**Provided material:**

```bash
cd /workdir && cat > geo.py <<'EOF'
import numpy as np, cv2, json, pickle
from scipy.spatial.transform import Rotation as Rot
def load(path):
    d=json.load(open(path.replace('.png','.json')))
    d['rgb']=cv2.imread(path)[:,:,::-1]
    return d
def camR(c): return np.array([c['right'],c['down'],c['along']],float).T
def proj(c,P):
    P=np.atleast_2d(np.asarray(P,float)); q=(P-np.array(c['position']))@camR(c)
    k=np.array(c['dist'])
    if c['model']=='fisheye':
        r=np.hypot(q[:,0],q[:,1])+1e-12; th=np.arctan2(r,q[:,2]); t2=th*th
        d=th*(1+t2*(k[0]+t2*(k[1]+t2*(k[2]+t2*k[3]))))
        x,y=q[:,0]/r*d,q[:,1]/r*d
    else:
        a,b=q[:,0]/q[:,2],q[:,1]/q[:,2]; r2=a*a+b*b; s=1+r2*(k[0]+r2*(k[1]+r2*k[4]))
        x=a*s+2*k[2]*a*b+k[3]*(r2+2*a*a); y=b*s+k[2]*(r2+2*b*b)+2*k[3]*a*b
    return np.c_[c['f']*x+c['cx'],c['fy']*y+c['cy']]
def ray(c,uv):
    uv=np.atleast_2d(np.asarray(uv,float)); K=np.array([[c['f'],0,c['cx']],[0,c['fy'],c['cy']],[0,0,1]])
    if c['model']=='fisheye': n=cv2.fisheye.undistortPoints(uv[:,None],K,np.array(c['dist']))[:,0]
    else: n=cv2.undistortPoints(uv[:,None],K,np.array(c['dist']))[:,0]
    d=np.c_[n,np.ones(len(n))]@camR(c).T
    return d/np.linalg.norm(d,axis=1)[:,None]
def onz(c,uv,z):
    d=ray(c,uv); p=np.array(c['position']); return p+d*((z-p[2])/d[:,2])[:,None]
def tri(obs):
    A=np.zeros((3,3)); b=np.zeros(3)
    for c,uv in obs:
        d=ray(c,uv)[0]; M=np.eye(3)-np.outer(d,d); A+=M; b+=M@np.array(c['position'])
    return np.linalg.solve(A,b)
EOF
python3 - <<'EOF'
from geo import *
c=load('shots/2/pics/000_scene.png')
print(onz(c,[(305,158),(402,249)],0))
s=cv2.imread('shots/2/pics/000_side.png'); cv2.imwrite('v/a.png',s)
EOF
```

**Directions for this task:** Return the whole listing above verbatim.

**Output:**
```bash
cd /workdir && cat > geo.py <<'EOF'
import numpy as np, cv2, json, pickle
from scipy.spatial.transform import Rotation as Rot
def load(path):
    d=json.load(open(path.replace('.png','.json')))
    d['rgb']=cv2.imread(path)[:,:,::-1]
    return d
def camR(c): return np.array([c['right'],c['down'],c['along']],float).T
def proj(c,P):
    P=np.atleast_2d(np.asarray(P,float)); q=(P-np.array(c['position']))@camR(c)
    k=np.array(c['dist'])
    if c['model']=='fisheye':
        r=np.hypot(q[:,0],q[:,1])+1e-12; th=np.arctan2(r,q[:,2]); t2=th*th
        d=th*(1+t2*(k[0]+t2*(k[1]+t2*(k[2]+t2*k[3]))))
        x,y=q[:,0]/r*d,q[:,1]/r*d
    else:
        a,b=q[:,0]/q[:,2],q[:,1]/q[:,2]; r2=a*a+b*b; s=1+r2*(k[0]+r2*(k[1]+r2*k[4]))
        x=a*s+2*k[2]*a*b+k[3]*(r2+2*a*a); y=b*s+k[2]*(r2+2*b*b)+2*k[3]*a*b
    return np.c_[c['f']*x+c['cx'],c['fy']*y+c['cy']]
def ray(c,uv):
    uv=np.atleast_2d(np.asarray(uv,float)); K=np.array([[c['f'],0,c['cx']],[0,c['fy'],c['cy']],[0,0,1]])
    if c['model']=='fisheye': n=cv2.fisheye.undistortPoints(uv[:,None],K,np.array(c['dist']))[:,0]
    else: n=cv2.undistortPoints(uv[:,None],K,np.array(c['dist']))[:,0]
    d=np.c_[n,np.ones(len(n))]@camR(c).T
    return d/np.linalg.norm(d,axis=1)[:,None]
def onz(c,uv,z):
    d=ray(c,uv); p=np.array(c['position']); return p+d*((z-p[2])/d[:,2])[:,None]
def tri(obs):
    A=np.zeros((3,3)); b=np.zeros(3)
    for c,uv in obs:
        d=ray(c,uv)[0]; M=np.eye(3)-np.outer(d,d); A+=M; b+=M@np.array(c['position'])
    return np.linalg.solve(A,b)
EOF
python3 - <<'EOF'
from geo import *
c=load('shots/2/pics/000_scene.png')
print(onz(c,[(305,158),(402,249)],0))
s=cv2.imread('shots/2/pics/000_side.png'); cv2.imwrite('v/a.png',s)
EOF
```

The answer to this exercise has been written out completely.